Sesto giorno Con ormai tanti km alle spalle il giorno dell’arrivo si fa sempre più vicino. La giornata in mezzo alla foresta è stata ancora più pesante delle precedenti per via del terreno più scosceso e meno solido dei laghi. Dovrà cambiare pila, ed utilizzare quella di riserva, questo aumenterà la sua angoscia di trovarsi in situazioni pericolose senza via d’uscita. Arrivato al checkpoint di Carmacks è familiare, i ragazzi dello staff gli scattano una serie di fotografie e lo invogliano a non mollare. Dopo una zuppa calda e il tempo di asciugare la roba, decide di ripartire più carico che mai. Il percorso sembra più semplice del solito, la strada è larga come un’autostrada, non sembra essere un lago ghiacciato, ai bordi la vegetazione è fitta. Man mano che passano le ore quello che sembrava un percorso lineare diventa sempre più selvaggio e complicato. La strada è stretta ed ai bordi ci sono cumuli di neve, il sole sta tramontando ma gli indica la strada dell’ingresso alla foresta. Quando è dentro ormai è buoi, con la torcia sulla testa riesce a farsi strada e ad intravedere i paletti, lo assale una strana sensazione, è come se in quel posto ci fosse già stato. Si rende conto di avere delle allucinazioni, vede case e persone in lontananza, ombre fugaci a volte persistenti, sembra giochino a nascondino. Di lì a poco vedrà l’ultimo paletto, sarà l’inizio della fine. La torcia si spegne, cade sulla neve alta, si immerge sino alla cintola, i guanti si inzuppano, le mani in pochi secondi iniziano a ghiacciare. “No cazzo, non è possibile! Mi sto congelando! Non è possibile!
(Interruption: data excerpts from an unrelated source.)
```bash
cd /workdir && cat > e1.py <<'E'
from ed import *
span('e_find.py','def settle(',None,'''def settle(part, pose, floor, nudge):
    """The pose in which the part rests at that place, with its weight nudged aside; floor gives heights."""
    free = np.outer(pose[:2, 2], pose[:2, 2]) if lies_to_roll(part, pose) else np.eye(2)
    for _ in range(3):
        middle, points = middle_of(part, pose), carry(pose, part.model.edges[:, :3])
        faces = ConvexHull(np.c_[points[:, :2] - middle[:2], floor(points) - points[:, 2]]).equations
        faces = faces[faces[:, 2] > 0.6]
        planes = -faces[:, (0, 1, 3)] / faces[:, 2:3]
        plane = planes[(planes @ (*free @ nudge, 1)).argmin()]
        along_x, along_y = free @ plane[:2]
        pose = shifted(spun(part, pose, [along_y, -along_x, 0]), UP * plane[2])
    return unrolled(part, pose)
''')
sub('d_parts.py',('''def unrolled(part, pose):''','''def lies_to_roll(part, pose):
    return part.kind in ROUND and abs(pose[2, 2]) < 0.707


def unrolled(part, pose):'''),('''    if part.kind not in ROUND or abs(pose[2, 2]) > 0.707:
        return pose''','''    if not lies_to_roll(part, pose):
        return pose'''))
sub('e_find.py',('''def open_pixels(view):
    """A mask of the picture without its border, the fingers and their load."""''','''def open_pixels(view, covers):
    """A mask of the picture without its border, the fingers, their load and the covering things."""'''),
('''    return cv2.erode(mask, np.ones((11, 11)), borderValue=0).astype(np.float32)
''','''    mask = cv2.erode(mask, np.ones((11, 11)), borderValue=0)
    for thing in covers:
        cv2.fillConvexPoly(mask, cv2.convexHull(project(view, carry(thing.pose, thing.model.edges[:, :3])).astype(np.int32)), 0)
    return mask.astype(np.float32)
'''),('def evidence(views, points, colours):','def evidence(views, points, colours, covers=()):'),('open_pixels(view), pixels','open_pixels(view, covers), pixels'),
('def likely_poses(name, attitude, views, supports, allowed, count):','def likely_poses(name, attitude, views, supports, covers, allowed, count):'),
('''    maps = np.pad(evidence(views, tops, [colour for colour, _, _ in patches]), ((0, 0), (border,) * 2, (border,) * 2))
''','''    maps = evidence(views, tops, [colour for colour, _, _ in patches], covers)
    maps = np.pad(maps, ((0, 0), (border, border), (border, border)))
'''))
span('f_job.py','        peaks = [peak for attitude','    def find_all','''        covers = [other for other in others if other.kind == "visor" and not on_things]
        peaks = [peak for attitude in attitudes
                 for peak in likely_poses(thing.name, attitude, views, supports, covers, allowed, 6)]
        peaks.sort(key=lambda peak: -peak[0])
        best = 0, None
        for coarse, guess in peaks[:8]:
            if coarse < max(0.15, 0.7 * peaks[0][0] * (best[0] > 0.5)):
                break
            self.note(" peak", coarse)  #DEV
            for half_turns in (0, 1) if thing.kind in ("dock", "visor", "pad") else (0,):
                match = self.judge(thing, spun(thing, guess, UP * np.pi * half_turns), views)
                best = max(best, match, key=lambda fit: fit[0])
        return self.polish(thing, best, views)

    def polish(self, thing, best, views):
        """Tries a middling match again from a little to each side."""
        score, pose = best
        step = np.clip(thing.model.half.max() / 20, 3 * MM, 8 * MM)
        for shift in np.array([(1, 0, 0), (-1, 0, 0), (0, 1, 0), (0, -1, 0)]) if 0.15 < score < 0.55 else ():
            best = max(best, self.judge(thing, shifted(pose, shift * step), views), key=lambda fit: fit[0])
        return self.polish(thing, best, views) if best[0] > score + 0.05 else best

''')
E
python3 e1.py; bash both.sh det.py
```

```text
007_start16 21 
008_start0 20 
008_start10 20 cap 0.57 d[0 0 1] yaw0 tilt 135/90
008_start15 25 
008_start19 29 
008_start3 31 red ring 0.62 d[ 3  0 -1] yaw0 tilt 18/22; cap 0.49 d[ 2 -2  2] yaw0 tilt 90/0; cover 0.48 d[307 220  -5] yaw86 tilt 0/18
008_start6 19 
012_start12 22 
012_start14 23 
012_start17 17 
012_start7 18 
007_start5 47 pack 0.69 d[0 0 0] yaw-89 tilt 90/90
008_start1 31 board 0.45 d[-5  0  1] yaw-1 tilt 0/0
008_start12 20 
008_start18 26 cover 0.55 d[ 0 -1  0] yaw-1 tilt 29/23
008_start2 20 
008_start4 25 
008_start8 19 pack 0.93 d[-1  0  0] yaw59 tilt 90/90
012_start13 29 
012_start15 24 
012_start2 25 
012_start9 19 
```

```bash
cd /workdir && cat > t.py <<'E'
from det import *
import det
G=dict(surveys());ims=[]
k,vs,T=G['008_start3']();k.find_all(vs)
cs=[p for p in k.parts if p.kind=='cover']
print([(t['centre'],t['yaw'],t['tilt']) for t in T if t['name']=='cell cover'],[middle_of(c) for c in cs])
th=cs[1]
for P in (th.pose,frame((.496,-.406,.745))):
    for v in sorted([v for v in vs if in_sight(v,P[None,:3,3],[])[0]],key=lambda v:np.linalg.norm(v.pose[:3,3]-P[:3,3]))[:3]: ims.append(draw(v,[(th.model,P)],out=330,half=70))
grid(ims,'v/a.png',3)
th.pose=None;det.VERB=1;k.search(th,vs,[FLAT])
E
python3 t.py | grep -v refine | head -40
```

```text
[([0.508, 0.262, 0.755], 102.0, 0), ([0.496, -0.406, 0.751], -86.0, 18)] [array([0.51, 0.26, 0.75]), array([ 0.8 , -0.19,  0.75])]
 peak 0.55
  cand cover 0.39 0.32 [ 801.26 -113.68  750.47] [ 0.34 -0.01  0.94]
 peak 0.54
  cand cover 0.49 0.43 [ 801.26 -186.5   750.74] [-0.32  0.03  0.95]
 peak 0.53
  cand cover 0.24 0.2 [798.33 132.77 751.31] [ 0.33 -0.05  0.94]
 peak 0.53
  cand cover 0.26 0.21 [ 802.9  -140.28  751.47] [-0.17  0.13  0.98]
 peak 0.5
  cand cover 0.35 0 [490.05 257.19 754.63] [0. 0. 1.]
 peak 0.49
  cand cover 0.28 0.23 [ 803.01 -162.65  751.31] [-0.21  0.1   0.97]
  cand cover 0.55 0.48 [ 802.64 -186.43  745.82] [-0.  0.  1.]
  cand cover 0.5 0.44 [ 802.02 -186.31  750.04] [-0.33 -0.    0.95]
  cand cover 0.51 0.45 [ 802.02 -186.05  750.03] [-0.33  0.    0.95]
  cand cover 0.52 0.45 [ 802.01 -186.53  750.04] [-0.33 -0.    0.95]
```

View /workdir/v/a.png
Le mie mani! Nooooo!”.
Continua a camminare per km si guarda i piedi, sono diventati due blocchi di ghiaccio che riesce a muovere a stento, sono tumefatti e anche il sangue sembra ormai ghiacciato, le mani sono rigide le guarda e non le sente più sue, sono incollate ed accartocciate, sembrano le mani di un morto. Ripensa a tutta la sua vita trascorsa, sa che e’ arrivato il momento della fine, riesce a stento a tenere gli occhi aperti, qualcuno nella sua testa gli sussurra di non fermarsi, non vuole arrendersi e continua a lottare sino fare un vero e proprio patto con Dio. “Gesù Cristo mio prenditi le mani e i piedi, ma ti prego fammi vivere”.
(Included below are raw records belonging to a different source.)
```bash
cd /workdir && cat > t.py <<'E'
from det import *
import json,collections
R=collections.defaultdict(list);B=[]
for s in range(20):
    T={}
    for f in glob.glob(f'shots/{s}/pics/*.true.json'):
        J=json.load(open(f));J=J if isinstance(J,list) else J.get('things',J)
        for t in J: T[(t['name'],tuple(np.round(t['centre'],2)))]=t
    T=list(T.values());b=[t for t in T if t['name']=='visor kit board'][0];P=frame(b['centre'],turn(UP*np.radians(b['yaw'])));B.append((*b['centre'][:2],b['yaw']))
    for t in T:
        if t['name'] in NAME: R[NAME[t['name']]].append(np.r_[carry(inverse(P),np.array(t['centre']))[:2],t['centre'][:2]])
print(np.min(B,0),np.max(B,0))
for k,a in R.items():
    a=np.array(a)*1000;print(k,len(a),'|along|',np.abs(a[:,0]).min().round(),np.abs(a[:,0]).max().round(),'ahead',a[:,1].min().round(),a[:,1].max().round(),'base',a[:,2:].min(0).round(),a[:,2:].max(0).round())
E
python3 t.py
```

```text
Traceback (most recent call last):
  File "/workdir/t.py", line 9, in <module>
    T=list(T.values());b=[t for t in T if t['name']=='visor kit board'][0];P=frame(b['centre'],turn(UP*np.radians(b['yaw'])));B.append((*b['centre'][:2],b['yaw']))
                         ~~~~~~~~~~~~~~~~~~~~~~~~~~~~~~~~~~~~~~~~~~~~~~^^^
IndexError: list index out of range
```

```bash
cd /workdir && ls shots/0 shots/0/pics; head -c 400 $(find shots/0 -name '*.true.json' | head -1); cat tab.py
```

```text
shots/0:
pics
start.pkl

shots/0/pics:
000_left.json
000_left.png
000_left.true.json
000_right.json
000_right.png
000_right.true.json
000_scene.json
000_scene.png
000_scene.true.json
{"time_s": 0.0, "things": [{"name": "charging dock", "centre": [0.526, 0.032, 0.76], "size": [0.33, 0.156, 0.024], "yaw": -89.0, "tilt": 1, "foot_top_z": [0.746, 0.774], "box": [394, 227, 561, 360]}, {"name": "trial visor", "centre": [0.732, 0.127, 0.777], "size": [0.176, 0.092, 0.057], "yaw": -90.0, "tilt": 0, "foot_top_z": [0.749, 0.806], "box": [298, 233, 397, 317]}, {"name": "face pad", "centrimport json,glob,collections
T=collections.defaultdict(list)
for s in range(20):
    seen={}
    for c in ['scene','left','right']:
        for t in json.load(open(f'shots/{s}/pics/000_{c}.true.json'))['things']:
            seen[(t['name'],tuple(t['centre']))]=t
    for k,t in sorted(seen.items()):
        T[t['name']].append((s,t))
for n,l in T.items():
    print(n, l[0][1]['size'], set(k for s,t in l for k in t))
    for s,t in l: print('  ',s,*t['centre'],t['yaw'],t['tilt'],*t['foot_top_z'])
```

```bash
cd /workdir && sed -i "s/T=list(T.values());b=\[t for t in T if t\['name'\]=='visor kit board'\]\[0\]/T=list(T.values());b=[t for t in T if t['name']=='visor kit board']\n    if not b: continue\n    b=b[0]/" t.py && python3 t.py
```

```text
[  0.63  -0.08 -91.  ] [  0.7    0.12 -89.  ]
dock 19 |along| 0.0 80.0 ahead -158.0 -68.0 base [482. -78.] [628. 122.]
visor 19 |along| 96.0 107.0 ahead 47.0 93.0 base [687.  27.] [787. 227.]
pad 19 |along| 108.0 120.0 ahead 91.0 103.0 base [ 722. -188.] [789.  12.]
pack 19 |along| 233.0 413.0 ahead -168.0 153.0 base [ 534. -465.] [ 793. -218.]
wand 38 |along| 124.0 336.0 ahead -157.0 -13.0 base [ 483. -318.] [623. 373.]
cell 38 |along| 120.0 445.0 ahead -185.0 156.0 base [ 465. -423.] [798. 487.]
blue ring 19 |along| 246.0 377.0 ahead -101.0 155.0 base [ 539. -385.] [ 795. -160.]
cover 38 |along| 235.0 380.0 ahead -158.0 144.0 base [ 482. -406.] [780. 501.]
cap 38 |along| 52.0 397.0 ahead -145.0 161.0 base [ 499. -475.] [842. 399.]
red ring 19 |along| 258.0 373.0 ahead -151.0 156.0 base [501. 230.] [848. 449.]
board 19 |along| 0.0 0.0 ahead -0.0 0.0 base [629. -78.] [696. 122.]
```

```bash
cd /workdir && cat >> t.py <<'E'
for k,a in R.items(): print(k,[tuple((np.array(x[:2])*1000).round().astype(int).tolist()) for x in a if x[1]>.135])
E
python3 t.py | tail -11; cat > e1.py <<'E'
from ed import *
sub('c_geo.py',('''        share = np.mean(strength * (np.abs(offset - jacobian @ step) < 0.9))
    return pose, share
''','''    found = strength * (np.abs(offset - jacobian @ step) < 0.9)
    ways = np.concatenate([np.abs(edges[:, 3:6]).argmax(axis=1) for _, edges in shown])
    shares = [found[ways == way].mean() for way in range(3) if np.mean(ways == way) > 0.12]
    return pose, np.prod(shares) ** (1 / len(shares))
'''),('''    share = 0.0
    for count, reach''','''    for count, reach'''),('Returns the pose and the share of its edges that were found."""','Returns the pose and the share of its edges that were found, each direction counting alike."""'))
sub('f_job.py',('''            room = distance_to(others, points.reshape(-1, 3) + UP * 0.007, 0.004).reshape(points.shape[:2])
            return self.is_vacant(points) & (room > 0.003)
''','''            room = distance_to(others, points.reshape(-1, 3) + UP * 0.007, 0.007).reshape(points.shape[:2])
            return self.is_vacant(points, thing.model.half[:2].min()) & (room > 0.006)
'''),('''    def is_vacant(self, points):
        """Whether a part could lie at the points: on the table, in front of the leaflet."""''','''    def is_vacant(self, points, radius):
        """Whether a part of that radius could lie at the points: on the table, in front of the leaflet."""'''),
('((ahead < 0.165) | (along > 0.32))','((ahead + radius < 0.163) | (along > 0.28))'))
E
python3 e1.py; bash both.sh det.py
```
Sarà una lunga notte quella di Roberto, passeranno 14 ore prima che lo ritrovino esausto e scalzo vagando in un lago ghiacciato con lo sguardo perso nel vuoto e con il terrore impresso negli occhi di chi ha visto la morte in faccia.
Dal giorno dell’incidente in Canada al nostro primo incontro è passato poco più di un anno. Roberto non è cambiato, è sempre il bravo ragazzo di sempre, quello pronto a tendere la mano a chi ha più bisogno di lui, il suo ottimismo è alle stelle e quando gli chiedo: “Come stai?”.
Mi spalanca uno splendido sorriso a 36 denti e mi dice: “Bene! La cosa più importante, la vita, la ho ancora. Dio ha ascoltato le mie preghiere, gli ho chiesto io di portarmi via braccia e gambe ma di lasciarmi vivere, ho ancora così tante cose da fare e, poi, non potevo abbandonate mia moglie Giovanna così presto. È vero sono testardo non l’ho voluta ascoltare e forse l’unico peso che mi porterò dietro tutta vita sarà questo! Ma Giovanna è una grande donna e so che mi ha già perdonato.”
Il suo libro “La Vita Oltre” non è solo il racconto drammatico a volte un po’ crudo di chi ama la vita, è un elogio alla vita stessa, un insegnamento scritto con il cuore. Recentemente sono stata a New York e ho consegnato nelle mani di un editore copie del suo libro “La Vita Oltre” con la speranza che venga tradotto in inglese e che venga divulgato così in tutto il mondo. Ci sono storie che meritano di essere raccontate; altre che meritano di essere conosciute.